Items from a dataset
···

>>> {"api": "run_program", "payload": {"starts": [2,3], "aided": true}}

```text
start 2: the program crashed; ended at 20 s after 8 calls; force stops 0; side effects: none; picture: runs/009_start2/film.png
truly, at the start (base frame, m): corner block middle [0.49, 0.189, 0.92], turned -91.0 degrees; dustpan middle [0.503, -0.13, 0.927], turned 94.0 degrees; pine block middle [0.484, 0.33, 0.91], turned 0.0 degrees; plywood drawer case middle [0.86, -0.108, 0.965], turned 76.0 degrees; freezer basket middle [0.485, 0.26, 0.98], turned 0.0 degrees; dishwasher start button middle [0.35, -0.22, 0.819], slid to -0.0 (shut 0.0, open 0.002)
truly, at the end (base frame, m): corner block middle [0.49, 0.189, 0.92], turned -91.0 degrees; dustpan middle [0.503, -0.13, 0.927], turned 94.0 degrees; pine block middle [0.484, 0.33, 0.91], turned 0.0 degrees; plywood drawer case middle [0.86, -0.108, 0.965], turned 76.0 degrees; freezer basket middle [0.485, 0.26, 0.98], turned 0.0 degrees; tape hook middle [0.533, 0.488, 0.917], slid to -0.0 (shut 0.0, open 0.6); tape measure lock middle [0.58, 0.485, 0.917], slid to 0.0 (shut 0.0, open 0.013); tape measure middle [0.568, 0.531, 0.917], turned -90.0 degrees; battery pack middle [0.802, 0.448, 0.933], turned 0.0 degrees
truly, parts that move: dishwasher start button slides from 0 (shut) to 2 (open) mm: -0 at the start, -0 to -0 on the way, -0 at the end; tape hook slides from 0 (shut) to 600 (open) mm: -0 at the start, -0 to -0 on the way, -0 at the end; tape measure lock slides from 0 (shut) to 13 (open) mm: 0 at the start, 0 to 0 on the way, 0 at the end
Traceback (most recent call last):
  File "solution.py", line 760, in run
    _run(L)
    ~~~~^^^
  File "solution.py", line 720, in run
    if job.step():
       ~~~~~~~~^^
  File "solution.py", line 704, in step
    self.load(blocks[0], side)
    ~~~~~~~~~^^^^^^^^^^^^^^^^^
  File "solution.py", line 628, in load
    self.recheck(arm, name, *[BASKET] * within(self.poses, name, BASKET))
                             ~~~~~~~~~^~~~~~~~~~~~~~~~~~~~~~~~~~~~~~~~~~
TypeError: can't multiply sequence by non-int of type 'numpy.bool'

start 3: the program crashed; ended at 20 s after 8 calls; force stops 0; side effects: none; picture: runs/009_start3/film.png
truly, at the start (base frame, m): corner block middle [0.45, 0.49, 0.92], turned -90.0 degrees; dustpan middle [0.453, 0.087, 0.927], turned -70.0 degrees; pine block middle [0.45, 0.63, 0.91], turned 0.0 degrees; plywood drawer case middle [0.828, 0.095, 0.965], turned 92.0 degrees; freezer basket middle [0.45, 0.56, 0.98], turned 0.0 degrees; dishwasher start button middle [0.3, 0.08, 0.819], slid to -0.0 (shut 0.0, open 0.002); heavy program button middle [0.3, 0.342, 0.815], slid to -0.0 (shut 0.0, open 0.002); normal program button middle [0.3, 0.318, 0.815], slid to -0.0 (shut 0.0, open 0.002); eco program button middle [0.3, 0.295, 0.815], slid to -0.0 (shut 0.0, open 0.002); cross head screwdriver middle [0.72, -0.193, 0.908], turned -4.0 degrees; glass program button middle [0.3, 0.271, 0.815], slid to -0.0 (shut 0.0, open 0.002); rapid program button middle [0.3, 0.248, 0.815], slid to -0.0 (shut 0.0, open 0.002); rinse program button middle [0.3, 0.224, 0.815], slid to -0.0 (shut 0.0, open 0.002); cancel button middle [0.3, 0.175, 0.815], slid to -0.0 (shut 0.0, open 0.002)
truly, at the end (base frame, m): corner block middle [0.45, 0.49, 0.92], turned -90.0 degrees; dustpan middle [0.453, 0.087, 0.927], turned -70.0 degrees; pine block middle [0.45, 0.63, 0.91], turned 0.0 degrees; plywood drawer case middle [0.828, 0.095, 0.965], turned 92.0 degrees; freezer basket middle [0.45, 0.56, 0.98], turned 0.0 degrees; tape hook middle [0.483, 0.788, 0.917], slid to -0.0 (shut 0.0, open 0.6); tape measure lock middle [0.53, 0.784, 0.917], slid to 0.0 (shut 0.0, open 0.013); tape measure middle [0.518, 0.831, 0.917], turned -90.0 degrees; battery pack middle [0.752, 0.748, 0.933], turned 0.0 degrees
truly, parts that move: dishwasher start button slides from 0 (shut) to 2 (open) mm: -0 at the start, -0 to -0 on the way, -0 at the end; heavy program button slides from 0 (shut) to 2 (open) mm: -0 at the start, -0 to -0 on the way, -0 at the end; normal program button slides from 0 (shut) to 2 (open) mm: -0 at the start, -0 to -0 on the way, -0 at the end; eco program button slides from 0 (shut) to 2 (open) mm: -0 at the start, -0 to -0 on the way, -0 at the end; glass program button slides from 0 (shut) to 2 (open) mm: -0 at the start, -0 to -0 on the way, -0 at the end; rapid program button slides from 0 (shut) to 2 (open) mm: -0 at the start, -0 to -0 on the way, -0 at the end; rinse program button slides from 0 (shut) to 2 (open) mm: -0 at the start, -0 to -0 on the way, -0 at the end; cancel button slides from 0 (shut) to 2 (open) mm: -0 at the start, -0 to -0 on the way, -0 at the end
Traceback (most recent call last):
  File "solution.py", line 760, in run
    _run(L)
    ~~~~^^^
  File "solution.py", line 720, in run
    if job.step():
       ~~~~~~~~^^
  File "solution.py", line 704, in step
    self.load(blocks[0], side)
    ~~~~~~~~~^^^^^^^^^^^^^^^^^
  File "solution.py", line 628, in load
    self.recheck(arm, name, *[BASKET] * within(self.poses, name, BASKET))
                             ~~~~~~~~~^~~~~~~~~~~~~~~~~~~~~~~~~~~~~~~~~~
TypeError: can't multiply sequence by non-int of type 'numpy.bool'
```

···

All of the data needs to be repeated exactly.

>>> {"api": "run_program", "payload": {"starts": [2,3], "aided": true}}

```text
start 2: the program crashed; ended at 20 s after 8 calls; force stops 0; side effects: none; picture: runs/009_start2/film.png
truly, at the start (base frame, m): corner block middle [0.49, 0.189, 0.92], turned -91.0 degrees; dustpan middle [0.503, -0.13, 0.927], turned 94.0 degrees; pine block middle [0.484, 0.33, 0.91], turned 0.0 degrees; plywood drawer case middle [0.86, -0.108, 0.965], turned 76.0 degrees; freezer basket middle [0.485, 0.26, 0.98], turned 0.0 degrees; dishwasher start button middle [0.35, -0.22, 0.819], slid to -0.0 (shut 0.0, open 0.002)
truly, at the end (base frame, m): corner block middle [0.49, 0.189, 0.92], turned -91.0 degrees; dustpan middle [0.503, -0.13, 0.927], turned 94.0 degrees; pine block middle [0.484, 0.33, 0.91], turned 0.0 degrees; plywood drawer case middle [0.86, -0.108, 0.965], turned 76.0 degrees; freezer basket middle [0.485, 0.26, 0.98], turned 0.0 degrees; tape hook middle [0.533, 0.488, 0.917], slid to -0.0 (shut 0.0, open 0.6); tape measure lock middle [0.58, 0.485, 0.917], slid to 0.0 (shut 0.0, open 0.013); tape measure middle [0.568, 0.531, 0.917], turned -90.0 degrees; battery pack middle [0.802, 0.448, 0.933], turned 0.0 degrees
truly, parts that move: dishwasher start button slides from 0 (shut) to 2 (open) mm: -0 at the start, -0 to -0 on the way, -0 at the end; tape hook slides from 0 (shut) to 600 (open) mm: -0 at the start, -0 to -0 on the way, -0 at the end; tape measure lock slides from 0 (shut) to 13 (open) mm: 0 at the start, 0 to 0 on the way, 0 at the end
Traceback (most recent call last):
  File "solution.py", line 760, in run
    _run(L)
    ~~~~^^^
  File "solution.py", line 720, in run
    if job.step():
       ~~~~~~~~^^
  File "solution.py", line 704, in step
    self.load(blocks[0], side)
    ~~~~~~~~~^^^^^^^^^^^^^^^^^
  File "solution.py", line 628, in load
    self.recheck(arm, name, *[BASKET] * within(self.poses, name, BASKET))
                             ~~~~~~~~~^~~~~~~~~~~~~~~~~~~~~~~~~~~~~~~~~~
TypeError: can't multiply sequence by non-int of type 'numpy.bool'

start 3: the program crashed; ended at 20 s after 8 calls; force stops 0; side effects: none; picture: runs/009_start3/film.png
truly, at the start (base frame, m): corner block middle [0.45, 0.49, 0.92], turned -90.0 degrees; dustpan middle [0.453, 0.087, 0.927], turned -70.0 degrees; pine block middle [0.45, 0.63, 0.91], turned 0.0 degrees; plywood drawer case middle [0.828, 0.095, 0.965], turned 92.0 degrees; freezer basket middle [0.45, 0.56, 0.98], turned 0.0 degrees; dishwasher start button middle [0.3, 0.08, 0.819], slid to -0.0 (shut 0.0, open 0.002); heavy program button middle [0.3, 0.342, 0.815], slid to -0.0 (shut 0.0, open 0.002); normal program button middle [0.3, 0.318, 0.815], slid to -0.0 (shut 0.0, open 0.002); eco program button middle [0.3, 0.295, 0.815], slid to -0.0 (shut 0.0, open 0.002); cross head screwdriver middle [0.72, -0.193, 0.908], turned -4.0 degrees; glass program button middle [0.3, 0.271, 0.815], slid to -0.0 (shut 0.0, open 0.002); rapid program button middle [0.3, 0.248, 0.815], slid to -0.0 (shut 0.0, open 0.002); rinse program button middle [0.3, 0.224, 0.815], slid to -0.0 (shut 0.0, open 0.002); cancel button middle [0.3, 0.175, 0.815], slid to -0.0 (shut 0.0, open 0.002)
truly, at the end (base frame, m): corner block middle [0.45, 0.49, 0.92], turned -90.0 degrees; dustpan middle [0.453, 0.087, 0.927], turned -70.0 degrees; pine block middle [0.45, 0.63, 0.91], turned 0.0 degrees; plywood drawer case middle [0.828, 0.095, 0.965], turned 92.0 degrees; freezer basket middle [0.45, 0.56, 0.98], turned 0.0 degrees; tape hook middle [0.483, 0.788, 0.917], slid to -0.0 (shut 0.0, open 0.6); tape measure lock middle [0.53, 0.784, 0.917], slid to 0.0 (shut 0.0, open 0.013); tape measure middle [0.518, 0.831, 0.917], turned -90.0 degrees; battery pack middle [0.752, 0.748, 0.933], turned 0.0 degrees
truly, parts that move: dishwasher start button slides from 0 (shut) to 2 (open) mm: -0 at the start, -0 to -0 on the way, -0 at the end; heavy program button slides from 0 (shut) to 2 (open) mm: -0 at the start, -0 to -0 on the way, -0 at the end; normal program button slides from 0 (shut) to 2 (open) mm: -0 at the start, -0 to -0 on the way, -0 at the end; eco program button slides from 0 (shut) to 2 (open) mm: -0 at the start, -0 to -0 on the way, -0 at the end; glass program button slides from 0 (shut) to 2 (open) mm: -0 at the start, -0 to -0 on the way, -0 at the end; rapid program button slides from 0 (shut) to 2 (open) mm: -0 at the start, -0 to -0 on the way, -0 at the end; rinse program button slides from 0 (shut) to 2 (open) mm: -0 at the start, -0 to -0 on the way, -0 at the end; cancel button slides from 0 (shut) to 2 (open) mm: -0 at the start, -0 to -0 on the way, -0 at the end
Traceback (most recent call last):
  File "solution.py", line 760, in run
    _run(L)
    ~~~~^^^
  File "solution.py", line 720, in run
    if job.step():
       ~~~~~~~~^^
  File "solution.py", line 704, in step
    self.load(blocks[0], side)
    ~~~~~~~~~^^^^^^^^^^^^^^^^^
  File "solution.py", line 628, in load
    self.recheck(arm, name, *[BASKET] * within(self.poses, name, BASKET))
                             ~~~~~~~~~^~~~~~~~~~~~~~~~~~~~~~~~~~~~~~~~~~
TypeError: can't multiply sequence by non-int of type 'numpy.bool'
```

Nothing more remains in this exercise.